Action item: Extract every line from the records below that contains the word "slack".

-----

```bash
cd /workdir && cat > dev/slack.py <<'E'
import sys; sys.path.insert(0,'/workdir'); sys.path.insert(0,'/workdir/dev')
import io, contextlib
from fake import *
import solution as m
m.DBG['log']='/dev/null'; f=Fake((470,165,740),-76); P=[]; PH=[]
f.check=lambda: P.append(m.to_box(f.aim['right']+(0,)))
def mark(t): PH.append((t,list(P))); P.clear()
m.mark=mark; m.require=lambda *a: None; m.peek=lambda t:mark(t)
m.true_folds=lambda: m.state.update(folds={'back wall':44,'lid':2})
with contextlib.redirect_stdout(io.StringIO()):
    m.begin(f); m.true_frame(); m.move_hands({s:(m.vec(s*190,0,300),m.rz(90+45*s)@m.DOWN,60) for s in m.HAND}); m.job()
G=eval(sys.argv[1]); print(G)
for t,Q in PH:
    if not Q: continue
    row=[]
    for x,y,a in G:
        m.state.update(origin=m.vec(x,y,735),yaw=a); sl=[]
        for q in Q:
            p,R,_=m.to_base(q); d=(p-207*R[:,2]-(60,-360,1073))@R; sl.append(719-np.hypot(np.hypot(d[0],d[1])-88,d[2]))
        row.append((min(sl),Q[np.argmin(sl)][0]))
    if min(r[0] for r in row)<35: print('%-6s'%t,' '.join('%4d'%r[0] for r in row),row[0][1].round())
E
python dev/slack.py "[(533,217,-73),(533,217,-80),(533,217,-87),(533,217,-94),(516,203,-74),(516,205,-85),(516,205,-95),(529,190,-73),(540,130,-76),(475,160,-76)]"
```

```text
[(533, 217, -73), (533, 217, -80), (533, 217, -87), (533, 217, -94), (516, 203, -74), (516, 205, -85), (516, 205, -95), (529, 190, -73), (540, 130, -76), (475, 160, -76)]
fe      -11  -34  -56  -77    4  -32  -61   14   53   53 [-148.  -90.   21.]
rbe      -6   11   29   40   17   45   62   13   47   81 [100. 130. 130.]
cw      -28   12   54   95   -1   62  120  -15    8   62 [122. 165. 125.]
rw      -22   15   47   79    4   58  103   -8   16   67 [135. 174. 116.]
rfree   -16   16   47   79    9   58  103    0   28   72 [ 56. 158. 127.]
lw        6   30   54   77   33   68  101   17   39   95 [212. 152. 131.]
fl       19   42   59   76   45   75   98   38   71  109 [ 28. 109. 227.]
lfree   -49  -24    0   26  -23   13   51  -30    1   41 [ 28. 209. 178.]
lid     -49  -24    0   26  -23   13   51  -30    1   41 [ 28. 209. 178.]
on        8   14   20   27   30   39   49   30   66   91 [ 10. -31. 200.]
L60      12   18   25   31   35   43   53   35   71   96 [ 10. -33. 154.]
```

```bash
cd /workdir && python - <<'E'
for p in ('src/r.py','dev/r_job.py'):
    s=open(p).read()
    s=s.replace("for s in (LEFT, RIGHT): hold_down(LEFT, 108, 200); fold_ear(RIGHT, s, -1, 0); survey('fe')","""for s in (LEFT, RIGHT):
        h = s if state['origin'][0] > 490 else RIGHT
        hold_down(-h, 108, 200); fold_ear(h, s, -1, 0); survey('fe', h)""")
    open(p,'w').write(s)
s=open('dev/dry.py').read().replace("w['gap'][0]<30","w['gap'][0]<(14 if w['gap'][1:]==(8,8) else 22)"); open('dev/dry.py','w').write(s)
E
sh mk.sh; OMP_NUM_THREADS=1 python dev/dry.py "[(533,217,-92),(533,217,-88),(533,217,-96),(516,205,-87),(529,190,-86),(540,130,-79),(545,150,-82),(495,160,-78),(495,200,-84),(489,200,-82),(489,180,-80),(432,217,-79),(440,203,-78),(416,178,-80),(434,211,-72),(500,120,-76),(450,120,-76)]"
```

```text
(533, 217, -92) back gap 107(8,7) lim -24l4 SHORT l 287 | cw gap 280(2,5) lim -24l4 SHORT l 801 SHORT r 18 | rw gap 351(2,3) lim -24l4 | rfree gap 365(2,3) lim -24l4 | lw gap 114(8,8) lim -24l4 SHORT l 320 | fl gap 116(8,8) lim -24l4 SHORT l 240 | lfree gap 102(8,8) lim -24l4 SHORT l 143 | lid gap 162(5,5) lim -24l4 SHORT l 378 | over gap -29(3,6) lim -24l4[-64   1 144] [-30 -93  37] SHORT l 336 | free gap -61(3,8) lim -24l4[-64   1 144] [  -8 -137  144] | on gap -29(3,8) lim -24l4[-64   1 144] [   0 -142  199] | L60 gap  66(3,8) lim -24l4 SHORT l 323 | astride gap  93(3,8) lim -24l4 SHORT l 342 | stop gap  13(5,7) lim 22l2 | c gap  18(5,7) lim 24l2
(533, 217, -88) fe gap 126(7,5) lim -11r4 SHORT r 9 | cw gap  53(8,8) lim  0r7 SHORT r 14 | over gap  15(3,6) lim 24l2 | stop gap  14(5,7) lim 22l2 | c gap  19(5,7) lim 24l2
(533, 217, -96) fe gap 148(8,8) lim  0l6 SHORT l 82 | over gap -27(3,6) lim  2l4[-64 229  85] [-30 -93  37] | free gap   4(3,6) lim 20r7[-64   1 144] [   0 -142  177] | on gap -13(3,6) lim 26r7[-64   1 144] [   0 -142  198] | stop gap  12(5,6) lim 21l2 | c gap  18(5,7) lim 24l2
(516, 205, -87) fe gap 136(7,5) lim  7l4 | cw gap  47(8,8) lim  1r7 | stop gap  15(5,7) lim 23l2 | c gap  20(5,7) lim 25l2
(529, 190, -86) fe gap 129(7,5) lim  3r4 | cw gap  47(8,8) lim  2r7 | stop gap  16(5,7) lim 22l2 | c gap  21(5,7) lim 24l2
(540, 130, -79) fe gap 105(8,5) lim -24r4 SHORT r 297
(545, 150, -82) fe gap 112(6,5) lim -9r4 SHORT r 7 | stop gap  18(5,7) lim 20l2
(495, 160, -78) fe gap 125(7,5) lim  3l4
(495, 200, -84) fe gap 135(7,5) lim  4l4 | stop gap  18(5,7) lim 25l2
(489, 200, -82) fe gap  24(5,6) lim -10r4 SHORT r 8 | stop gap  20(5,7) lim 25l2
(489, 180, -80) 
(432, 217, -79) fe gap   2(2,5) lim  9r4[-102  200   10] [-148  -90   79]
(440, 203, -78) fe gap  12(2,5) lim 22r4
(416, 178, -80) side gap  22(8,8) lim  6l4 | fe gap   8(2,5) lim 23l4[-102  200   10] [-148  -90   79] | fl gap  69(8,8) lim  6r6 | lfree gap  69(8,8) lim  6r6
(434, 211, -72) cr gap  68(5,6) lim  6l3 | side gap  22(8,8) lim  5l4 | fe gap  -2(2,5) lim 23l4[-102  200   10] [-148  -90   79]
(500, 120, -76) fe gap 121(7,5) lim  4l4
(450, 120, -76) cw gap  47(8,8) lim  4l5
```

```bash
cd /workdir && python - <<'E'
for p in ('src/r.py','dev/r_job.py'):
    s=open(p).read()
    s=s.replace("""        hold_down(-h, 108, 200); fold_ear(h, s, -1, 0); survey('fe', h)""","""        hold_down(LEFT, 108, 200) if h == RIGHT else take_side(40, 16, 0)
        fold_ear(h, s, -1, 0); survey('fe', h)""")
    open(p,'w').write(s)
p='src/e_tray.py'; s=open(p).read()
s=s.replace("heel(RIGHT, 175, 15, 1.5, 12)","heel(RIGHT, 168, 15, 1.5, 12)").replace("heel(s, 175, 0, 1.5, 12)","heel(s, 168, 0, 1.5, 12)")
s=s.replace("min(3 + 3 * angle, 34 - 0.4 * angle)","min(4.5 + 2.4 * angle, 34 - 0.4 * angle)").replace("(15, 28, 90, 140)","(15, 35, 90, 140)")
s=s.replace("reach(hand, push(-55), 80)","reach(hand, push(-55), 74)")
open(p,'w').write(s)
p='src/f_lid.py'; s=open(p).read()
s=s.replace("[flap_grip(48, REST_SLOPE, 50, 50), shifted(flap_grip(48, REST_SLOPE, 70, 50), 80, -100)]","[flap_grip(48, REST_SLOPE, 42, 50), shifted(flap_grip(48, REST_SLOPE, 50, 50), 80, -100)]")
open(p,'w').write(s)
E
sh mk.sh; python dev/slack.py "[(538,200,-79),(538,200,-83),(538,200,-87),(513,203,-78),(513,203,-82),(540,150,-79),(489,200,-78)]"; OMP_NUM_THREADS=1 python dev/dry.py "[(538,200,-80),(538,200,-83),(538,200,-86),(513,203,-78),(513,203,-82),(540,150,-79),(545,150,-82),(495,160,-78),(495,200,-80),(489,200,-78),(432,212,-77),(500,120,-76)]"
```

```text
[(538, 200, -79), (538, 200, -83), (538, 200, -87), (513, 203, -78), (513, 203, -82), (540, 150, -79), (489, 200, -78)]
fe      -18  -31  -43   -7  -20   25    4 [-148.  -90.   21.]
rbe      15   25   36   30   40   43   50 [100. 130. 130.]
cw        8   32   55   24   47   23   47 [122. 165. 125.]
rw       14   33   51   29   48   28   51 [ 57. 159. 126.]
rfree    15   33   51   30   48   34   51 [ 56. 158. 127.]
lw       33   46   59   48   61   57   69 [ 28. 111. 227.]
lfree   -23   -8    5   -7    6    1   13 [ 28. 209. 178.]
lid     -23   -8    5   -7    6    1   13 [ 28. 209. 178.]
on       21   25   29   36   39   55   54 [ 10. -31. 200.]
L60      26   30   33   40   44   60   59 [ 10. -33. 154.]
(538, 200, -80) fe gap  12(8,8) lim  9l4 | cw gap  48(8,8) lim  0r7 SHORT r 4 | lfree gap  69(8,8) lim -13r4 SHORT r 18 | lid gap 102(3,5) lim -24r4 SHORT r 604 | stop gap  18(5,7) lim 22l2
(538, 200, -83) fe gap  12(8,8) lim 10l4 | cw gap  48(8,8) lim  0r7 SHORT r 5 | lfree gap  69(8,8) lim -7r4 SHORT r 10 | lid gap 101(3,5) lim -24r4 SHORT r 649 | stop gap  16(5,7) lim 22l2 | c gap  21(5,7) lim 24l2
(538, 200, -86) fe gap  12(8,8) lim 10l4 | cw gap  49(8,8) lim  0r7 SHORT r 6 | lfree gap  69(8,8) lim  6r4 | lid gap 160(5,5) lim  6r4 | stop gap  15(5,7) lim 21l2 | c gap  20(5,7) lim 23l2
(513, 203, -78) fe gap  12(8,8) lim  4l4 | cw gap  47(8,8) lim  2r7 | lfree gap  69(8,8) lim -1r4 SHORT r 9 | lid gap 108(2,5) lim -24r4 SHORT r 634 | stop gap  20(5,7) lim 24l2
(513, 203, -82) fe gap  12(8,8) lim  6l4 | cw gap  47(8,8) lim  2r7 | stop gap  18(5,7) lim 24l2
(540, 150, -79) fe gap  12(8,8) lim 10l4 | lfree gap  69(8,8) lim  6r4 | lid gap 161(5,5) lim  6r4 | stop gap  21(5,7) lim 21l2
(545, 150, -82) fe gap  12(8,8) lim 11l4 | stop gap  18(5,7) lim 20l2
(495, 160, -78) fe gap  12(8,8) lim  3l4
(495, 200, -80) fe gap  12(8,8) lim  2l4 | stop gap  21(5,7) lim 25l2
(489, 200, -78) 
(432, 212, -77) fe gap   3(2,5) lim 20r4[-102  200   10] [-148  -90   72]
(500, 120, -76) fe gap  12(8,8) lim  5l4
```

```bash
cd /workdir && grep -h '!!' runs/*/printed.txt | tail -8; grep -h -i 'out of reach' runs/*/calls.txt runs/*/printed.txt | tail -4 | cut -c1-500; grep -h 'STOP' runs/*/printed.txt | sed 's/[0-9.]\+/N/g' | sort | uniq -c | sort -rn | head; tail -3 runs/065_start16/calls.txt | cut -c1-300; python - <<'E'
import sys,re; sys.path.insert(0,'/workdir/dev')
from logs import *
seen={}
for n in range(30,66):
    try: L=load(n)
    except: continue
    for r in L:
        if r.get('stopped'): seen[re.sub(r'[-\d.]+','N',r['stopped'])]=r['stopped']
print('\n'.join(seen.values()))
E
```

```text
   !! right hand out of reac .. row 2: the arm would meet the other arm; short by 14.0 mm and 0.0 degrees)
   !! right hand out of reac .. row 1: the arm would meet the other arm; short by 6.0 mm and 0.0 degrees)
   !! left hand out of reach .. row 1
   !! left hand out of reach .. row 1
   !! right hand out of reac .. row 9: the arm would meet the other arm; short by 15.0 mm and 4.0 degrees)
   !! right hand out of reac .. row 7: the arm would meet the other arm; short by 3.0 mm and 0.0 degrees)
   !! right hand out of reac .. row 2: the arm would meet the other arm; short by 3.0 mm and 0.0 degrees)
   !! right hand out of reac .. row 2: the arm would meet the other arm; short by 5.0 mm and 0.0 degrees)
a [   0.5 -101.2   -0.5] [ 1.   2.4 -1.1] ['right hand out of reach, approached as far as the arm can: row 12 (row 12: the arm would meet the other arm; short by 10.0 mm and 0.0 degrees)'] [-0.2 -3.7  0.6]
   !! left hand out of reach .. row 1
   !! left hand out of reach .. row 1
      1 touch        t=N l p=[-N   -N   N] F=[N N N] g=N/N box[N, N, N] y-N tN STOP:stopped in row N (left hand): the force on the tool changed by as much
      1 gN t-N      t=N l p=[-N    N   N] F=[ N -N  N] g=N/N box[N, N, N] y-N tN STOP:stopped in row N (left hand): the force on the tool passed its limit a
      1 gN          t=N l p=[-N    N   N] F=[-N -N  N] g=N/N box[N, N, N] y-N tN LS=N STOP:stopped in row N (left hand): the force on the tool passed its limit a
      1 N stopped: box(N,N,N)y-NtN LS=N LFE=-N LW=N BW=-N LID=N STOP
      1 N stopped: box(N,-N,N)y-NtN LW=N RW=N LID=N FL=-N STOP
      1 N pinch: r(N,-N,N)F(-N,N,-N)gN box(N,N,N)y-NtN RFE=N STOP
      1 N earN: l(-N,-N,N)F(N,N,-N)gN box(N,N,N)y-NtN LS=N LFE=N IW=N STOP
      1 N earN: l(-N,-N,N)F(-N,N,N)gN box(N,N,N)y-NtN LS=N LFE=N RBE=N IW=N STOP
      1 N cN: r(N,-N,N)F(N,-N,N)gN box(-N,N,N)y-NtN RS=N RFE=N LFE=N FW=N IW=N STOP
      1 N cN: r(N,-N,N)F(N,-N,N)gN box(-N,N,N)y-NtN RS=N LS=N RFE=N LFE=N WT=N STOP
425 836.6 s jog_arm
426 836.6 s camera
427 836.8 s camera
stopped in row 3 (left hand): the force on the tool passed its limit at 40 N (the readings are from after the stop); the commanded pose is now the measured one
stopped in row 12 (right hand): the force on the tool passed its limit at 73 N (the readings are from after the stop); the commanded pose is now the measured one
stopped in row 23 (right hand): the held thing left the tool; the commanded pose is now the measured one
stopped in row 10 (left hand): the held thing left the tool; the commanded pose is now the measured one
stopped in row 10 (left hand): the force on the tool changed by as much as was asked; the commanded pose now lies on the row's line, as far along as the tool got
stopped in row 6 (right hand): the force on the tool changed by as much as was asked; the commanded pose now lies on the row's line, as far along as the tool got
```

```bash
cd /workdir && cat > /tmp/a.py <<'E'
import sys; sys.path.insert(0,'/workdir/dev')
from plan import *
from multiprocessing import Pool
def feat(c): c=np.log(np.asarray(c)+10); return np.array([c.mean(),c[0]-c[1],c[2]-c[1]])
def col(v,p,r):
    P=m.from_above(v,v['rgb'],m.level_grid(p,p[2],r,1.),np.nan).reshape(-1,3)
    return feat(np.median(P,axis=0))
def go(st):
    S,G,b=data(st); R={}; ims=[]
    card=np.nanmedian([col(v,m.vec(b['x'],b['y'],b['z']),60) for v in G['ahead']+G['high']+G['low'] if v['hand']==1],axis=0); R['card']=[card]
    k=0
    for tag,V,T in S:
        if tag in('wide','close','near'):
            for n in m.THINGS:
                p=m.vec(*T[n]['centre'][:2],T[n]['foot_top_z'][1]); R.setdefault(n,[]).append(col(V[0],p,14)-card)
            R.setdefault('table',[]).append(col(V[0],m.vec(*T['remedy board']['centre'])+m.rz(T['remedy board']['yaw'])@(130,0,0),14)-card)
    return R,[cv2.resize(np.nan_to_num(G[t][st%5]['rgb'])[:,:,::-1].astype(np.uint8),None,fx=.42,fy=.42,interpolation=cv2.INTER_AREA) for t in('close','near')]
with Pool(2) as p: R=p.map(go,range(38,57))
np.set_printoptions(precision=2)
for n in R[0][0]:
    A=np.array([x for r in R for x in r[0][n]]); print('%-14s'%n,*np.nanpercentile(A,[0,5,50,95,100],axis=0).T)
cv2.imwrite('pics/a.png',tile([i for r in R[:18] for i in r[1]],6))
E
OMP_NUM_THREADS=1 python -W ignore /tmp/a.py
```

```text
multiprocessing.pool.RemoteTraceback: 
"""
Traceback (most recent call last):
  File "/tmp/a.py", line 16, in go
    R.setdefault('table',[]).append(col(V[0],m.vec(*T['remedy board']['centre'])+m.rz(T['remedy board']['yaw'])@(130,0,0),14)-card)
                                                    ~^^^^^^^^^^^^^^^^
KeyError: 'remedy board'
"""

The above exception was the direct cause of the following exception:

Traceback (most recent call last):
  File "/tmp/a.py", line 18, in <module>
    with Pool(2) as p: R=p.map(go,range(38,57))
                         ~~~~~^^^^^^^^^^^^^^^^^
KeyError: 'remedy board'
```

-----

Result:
cd /workdir && cat > dev/slack.py <<'E'
python dev/slack.py "[(533,217,-73),(533,217,-80),(533,217,-87),(533,217,-94),(516,203,-74),(516,205,-85),(516,205,-95),(529,190,-73),(540,130,-76),(475,160,-76)]"
sh mk.sh; python dev/slack.py "[(538,200,-79),(538,200,-83),(538,200,-87),(513,203,-78),(513,203,-82),(540,150,-79),(489,200,-78)]"; OMP_NUM_THREADS=1 python dev/dry.py "[(538,200,-80),(538,200,-83),(538,200,-86),(513,203,-78),(513,203,-82),(540,150,-79),(545,150,-82),(495,160,-78),(495,200,-80),(489,200,-78),(432,212,-77),(500,120,-76)]"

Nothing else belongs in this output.